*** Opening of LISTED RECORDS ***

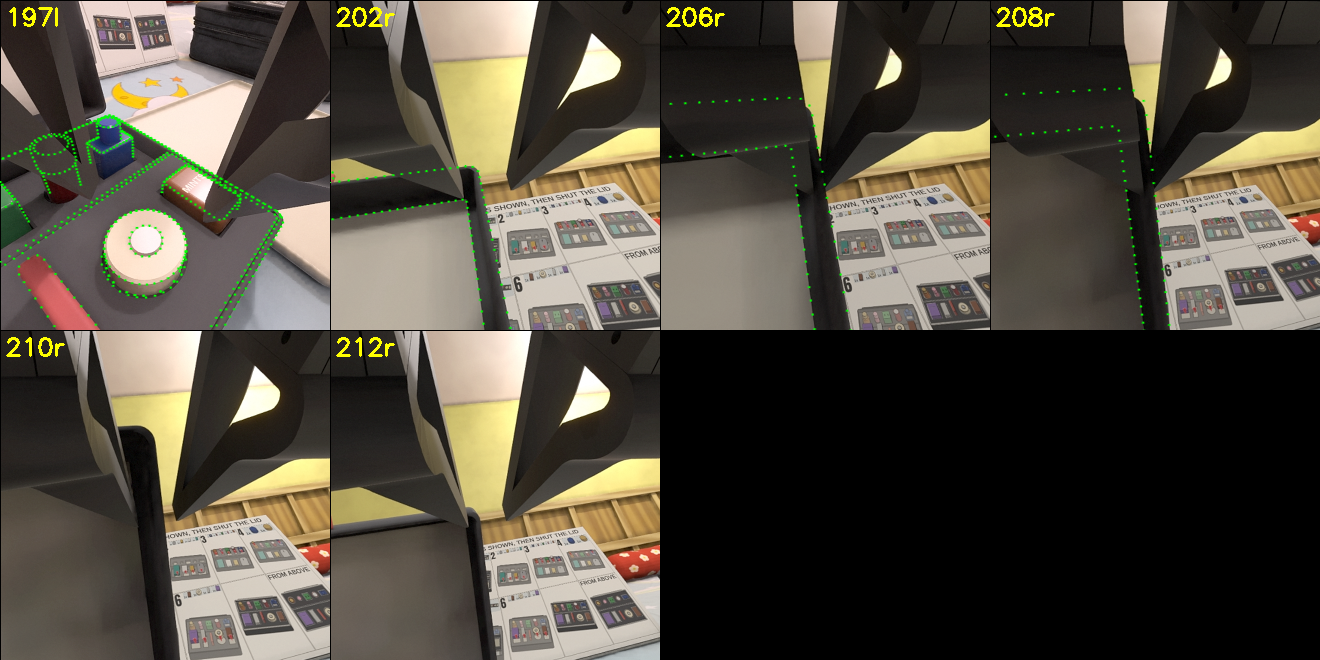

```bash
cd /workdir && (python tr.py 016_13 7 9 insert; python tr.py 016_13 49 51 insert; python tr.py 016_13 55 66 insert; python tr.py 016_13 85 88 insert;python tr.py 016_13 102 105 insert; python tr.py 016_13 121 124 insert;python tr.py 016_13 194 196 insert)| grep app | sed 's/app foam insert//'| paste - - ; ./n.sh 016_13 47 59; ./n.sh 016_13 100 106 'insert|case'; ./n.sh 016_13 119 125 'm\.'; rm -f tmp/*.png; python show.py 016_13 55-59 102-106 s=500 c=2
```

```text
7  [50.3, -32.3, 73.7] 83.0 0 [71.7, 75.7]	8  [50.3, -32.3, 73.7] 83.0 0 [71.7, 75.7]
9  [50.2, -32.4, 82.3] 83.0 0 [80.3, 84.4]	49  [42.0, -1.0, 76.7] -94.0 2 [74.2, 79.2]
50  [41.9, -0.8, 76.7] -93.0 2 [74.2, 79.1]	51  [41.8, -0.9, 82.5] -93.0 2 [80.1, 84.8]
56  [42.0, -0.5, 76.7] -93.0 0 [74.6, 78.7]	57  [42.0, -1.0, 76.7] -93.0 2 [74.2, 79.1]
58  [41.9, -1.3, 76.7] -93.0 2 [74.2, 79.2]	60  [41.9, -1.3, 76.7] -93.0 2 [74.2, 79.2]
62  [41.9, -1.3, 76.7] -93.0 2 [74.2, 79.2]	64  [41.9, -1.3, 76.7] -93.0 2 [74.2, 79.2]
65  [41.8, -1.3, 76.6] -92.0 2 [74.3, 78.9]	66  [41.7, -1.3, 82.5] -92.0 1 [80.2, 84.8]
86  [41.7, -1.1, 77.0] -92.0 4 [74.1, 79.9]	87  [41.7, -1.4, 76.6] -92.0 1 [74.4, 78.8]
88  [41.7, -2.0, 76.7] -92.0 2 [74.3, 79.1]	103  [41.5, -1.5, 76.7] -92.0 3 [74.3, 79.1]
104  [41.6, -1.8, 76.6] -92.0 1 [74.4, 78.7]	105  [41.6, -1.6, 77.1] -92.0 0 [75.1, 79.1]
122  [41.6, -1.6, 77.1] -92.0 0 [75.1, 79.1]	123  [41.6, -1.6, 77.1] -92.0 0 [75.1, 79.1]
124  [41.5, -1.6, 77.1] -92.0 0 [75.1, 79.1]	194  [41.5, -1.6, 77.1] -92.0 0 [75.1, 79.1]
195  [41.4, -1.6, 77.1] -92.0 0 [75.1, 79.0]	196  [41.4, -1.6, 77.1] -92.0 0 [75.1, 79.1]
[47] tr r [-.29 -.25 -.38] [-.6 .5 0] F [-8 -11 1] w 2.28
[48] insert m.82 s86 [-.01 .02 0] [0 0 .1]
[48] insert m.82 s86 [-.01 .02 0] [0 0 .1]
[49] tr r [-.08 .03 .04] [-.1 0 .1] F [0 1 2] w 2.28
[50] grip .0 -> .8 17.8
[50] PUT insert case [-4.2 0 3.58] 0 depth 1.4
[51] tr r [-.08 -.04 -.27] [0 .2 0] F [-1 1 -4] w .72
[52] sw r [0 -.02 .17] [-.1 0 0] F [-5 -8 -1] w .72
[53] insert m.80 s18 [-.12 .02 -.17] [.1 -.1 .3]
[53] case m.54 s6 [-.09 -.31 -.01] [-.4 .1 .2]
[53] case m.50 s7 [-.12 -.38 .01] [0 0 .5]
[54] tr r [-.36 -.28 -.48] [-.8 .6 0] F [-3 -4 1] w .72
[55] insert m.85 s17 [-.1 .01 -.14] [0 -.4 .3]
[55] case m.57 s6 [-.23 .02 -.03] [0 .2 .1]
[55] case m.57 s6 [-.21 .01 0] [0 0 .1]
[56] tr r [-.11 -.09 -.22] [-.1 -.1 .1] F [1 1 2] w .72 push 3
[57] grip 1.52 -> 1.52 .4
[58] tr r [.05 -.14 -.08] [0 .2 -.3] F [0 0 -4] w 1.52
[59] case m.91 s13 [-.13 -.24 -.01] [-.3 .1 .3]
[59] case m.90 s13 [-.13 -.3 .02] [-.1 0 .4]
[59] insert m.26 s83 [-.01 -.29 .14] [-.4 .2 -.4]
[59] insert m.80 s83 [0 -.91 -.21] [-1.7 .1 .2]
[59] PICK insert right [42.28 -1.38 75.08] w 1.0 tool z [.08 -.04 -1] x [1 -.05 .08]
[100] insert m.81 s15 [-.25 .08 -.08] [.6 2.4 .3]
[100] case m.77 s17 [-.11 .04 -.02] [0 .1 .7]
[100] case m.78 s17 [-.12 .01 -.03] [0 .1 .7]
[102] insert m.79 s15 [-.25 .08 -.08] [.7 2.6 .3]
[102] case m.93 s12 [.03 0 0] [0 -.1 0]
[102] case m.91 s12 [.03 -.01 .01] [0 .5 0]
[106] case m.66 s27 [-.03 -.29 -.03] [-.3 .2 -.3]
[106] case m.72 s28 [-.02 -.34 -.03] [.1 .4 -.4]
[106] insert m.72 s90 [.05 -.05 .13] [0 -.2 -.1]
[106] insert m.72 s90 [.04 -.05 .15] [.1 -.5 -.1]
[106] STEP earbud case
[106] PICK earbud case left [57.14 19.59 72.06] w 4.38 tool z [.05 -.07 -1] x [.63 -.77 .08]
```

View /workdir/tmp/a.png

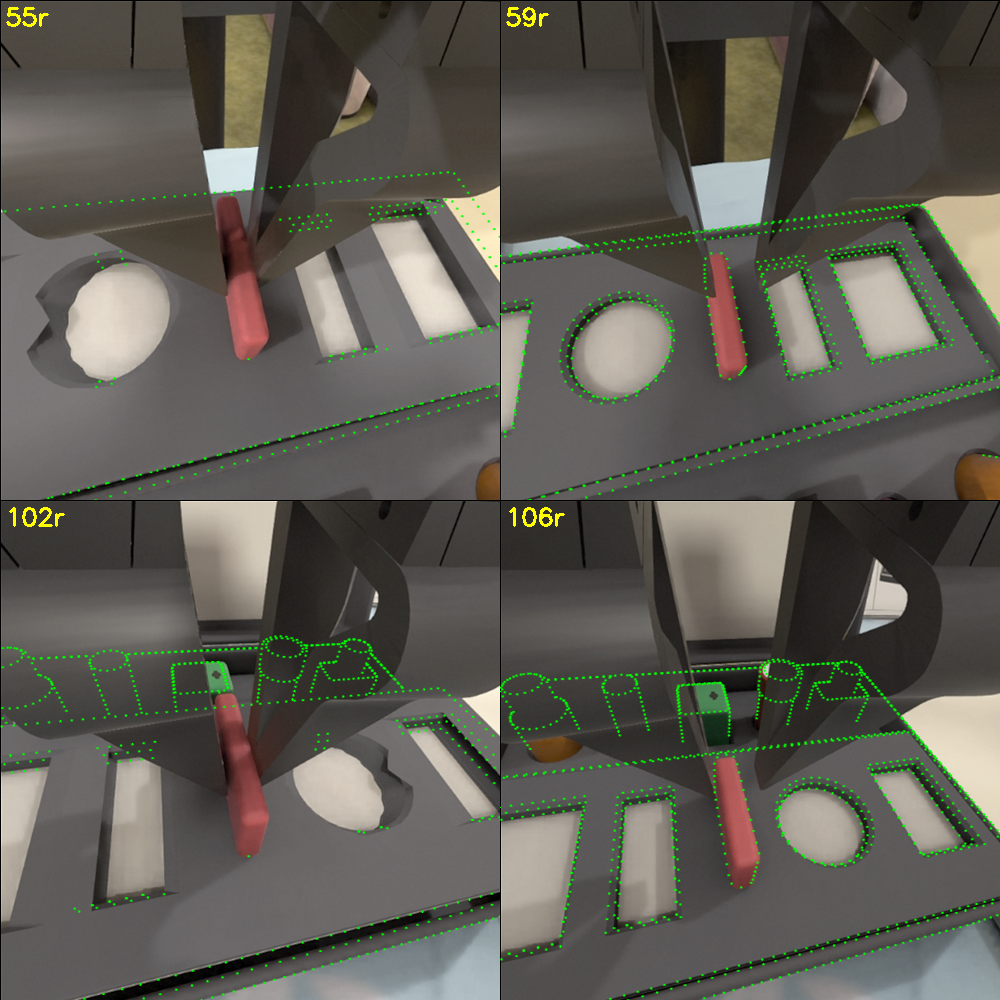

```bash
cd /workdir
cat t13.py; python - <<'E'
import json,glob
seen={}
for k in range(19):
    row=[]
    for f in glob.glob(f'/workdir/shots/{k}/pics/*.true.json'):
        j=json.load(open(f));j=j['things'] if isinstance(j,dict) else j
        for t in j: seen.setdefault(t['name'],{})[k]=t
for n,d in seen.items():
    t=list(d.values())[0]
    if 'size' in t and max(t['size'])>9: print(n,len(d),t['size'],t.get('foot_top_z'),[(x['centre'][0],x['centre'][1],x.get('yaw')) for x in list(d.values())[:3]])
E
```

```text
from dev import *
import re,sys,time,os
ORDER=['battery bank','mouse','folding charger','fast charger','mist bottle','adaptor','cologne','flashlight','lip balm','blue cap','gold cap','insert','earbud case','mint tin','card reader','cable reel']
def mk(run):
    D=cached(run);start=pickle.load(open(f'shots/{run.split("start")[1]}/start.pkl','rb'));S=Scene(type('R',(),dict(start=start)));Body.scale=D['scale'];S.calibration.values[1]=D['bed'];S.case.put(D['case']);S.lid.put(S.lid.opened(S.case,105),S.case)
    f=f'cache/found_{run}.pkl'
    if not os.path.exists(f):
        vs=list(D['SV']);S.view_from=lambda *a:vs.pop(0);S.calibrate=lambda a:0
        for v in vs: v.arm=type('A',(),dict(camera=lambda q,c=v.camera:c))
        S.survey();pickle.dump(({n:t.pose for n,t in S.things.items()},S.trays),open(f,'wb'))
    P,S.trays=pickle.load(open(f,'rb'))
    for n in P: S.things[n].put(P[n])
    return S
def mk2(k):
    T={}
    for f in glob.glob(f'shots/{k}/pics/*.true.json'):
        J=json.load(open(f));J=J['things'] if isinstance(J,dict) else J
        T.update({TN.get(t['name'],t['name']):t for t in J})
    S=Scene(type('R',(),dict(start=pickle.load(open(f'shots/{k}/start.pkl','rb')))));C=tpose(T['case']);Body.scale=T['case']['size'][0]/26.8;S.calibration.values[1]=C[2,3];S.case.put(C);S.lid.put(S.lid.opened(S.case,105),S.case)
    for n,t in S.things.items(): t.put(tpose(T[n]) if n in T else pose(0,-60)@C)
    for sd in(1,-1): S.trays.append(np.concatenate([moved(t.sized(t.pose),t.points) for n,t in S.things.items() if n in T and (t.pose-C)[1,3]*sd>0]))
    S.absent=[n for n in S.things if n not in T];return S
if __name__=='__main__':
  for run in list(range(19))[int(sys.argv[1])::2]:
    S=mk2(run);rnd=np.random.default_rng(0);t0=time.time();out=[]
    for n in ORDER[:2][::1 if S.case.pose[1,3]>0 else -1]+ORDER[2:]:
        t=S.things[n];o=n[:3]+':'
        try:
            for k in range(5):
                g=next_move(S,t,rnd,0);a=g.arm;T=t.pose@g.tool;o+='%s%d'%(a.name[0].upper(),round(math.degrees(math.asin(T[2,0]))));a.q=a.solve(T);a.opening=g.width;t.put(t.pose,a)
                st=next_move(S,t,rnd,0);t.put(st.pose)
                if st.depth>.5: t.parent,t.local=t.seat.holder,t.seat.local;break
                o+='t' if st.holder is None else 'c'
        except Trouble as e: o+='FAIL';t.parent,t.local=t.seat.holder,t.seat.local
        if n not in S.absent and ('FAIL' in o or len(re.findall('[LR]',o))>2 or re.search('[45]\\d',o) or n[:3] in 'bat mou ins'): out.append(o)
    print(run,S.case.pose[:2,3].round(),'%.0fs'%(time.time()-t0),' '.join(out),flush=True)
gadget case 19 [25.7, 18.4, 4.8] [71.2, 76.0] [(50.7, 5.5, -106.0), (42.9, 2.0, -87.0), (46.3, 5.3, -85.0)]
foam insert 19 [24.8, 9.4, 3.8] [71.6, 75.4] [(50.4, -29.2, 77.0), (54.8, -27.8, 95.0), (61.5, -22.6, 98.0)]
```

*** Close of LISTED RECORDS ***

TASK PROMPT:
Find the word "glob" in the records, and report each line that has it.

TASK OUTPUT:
import json,glob
    for f in glob.glob(f'/workdir/shots/{k}/pics/*.true.json'):
    for f in glob.glob(f'shots/{k}/pics/*.true.json'):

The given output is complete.